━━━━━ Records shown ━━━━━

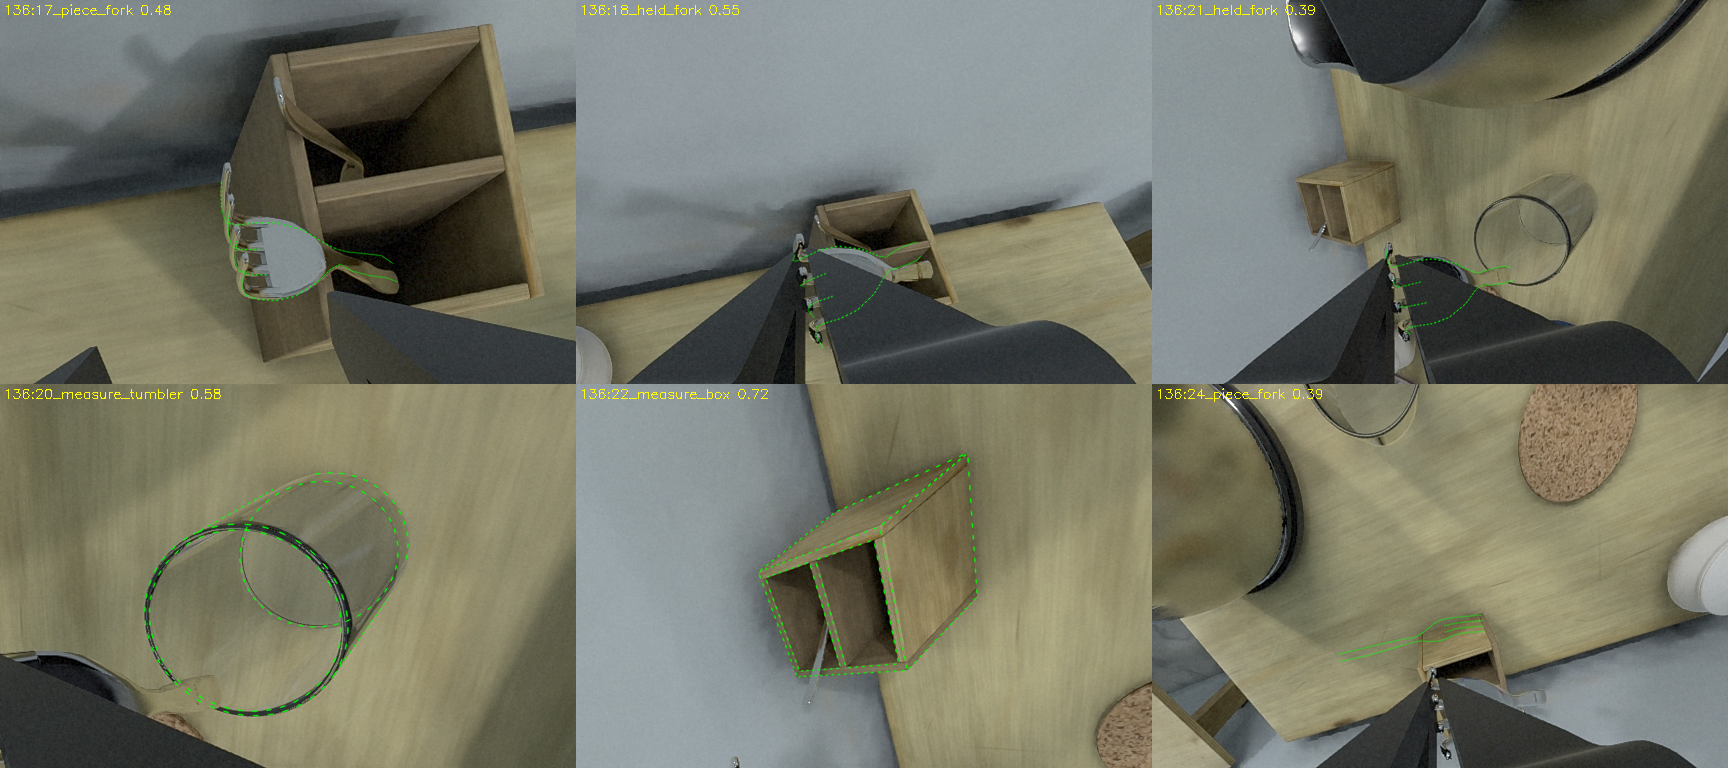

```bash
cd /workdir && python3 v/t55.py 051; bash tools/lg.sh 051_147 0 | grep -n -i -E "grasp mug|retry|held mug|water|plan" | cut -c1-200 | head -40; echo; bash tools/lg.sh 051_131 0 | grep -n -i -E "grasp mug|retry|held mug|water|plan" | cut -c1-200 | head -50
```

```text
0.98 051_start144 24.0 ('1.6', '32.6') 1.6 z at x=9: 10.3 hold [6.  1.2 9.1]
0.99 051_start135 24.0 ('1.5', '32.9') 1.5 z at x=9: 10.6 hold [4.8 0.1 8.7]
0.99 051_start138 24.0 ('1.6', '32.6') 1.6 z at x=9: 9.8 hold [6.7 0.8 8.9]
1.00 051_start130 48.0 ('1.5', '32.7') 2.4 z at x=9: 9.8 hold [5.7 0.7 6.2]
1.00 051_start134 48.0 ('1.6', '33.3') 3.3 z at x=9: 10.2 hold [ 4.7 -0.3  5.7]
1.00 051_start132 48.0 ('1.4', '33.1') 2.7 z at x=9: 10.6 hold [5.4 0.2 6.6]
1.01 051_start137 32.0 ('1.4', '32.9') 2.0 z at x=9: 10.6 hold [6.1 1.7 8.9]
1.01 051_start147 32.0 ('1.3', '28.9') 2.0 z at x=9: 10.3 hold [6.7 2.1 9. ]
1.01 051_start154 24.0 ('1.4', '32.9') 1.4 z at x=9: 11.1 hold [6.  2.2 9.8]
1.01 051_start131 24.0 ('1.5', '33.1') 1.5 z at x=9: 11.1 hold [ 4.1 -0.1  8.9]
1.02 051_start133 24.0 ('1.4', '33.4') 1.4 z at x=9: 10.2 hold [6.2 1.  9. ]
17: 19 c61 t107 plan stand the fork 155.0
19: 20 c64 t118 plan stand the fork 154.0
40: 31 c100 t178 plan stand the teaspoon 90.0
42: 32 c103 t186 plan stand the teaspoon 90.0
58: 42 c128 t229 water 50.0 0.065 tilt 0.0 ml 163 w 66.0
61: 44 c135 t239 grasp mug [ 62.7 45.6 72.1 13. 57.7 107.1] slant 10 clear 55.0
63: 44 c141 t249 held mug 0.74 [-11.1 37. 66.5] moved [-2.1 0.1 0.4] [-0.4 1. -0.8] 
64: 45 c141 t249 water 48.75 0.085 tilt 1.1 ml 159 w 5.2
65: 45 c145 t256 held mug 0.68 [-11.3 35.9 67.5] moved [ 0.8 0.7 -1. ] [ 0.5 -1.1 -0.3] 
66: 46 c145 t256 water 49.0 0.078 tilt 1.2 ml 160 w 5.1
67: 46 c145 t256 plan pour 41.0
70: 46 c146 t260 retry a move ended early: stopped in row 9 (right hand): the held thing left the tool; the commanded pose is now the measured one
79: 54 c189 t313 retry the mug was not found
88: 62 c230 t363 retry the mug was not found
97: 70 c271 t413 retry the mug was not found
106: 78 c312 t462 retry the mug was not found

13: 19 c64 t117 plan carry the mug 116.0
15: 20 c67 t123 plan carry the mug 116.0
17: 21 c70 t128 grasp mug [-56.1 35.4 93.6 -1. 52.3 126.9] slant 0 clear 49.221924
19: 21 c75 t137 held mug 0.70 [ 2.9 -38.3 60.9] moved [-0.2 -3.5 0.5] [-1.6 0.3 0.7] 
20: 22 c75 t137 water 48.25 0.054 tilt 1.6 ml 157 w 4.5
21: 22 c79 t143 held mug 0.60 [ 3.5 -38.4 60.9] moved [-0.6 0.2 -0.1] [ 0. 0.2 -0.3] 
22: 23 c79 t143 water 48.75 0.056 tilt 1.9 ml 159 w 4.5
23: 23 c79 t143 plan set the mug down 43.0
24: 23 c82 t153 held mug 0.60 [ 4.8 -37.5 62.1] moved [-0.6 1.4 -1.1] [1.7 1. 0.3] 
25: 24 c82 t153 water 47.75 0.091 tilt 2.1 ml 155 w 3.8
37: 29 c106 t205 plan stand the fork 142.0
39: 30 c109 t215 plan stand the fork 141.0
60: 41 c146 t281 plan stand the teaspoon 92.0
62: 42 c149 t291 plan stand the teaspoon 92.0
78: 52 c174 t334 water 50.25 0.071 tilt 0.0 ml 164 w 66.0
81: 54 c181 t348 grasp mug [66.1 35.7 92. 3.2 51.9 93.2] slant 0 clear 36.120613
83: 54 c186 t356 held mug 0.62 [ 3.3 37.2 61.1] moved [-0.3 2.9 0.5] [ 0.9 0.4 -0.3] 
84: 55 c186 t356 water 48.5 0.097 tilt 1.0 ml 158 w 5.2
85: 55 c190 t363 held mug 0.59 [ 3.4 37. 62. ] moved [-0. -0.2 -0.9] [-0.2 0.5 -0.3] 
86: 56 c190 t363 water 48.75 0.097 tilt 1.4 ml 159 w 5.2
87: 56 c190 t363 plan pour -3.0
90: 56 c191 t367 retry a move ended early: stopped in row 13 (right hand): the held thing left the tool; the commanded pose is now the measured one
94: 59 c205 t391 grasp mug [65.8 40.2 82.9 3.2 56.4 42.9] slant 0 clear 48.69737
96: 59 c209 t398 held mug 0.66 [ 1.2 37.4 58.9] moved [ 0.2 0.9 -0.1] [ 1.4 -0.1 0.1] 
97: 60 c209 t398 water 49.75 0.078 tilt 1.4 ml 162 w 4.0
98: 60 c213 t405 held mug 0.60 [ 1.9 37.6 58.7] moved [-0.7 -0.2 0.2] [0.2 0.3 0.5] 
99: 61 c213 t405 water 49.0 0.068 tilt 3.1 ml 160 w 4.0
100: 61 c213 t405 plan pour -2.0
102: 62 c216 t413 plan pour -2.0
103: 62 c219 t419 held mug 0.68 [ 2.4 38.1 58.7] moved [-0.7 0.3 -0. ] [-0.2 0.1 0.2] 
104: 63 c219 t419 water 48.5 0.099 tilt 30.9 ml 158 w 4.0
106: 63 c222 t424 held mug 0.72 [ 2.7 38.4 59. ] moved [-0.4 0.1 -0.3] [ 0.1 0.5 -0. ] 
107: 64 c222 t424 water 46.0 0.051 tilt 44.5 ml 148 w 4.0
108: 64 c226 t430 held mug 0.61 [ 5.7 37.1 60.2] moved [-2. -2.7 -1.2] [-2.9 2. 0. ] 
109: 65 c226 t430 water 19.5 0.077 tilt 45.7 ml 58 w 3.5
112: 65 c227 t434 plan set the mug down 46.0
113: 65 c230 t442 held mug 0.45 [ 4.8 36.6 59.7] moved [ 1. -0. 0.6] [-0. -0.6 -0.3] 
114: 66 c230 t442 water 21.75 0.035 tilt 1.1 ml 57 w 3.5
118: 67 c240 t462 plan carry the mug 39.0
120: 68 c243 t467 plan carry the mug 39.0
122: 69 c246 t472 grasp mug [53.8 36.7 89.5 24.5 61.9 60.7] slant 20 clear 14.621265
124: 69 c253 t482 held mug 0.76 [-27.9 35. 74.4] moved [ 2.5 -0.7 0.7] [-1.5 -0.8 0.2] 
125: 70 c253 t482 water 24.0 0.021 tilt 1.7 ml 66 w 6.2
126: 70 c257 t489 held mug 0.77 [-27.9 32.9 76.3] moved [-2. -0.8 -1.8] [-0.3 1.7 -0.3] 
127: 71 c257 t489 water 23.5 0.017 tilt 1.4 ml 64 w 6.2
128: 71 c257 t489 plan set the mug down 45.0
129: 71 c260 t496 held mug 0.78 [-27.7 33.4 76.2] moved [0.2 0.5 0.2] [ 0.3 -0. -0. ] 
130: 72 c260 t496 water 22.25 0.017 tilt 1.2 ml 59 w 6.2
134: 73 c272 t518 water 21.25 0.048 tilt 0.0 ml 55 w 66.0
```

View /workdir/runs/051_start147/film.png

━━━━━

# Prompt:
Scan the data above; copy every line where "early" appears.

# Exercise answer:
70: 46 c146 t260 retry a move ended early: stopped in row 9 (right hand): the held thing left the tool; the commanded pose is now the measured one
90: 56 c191 t367 retry a move ended early: stopped in row 13 (right hand): the held thing left the tool; the commanded pose is now the measured one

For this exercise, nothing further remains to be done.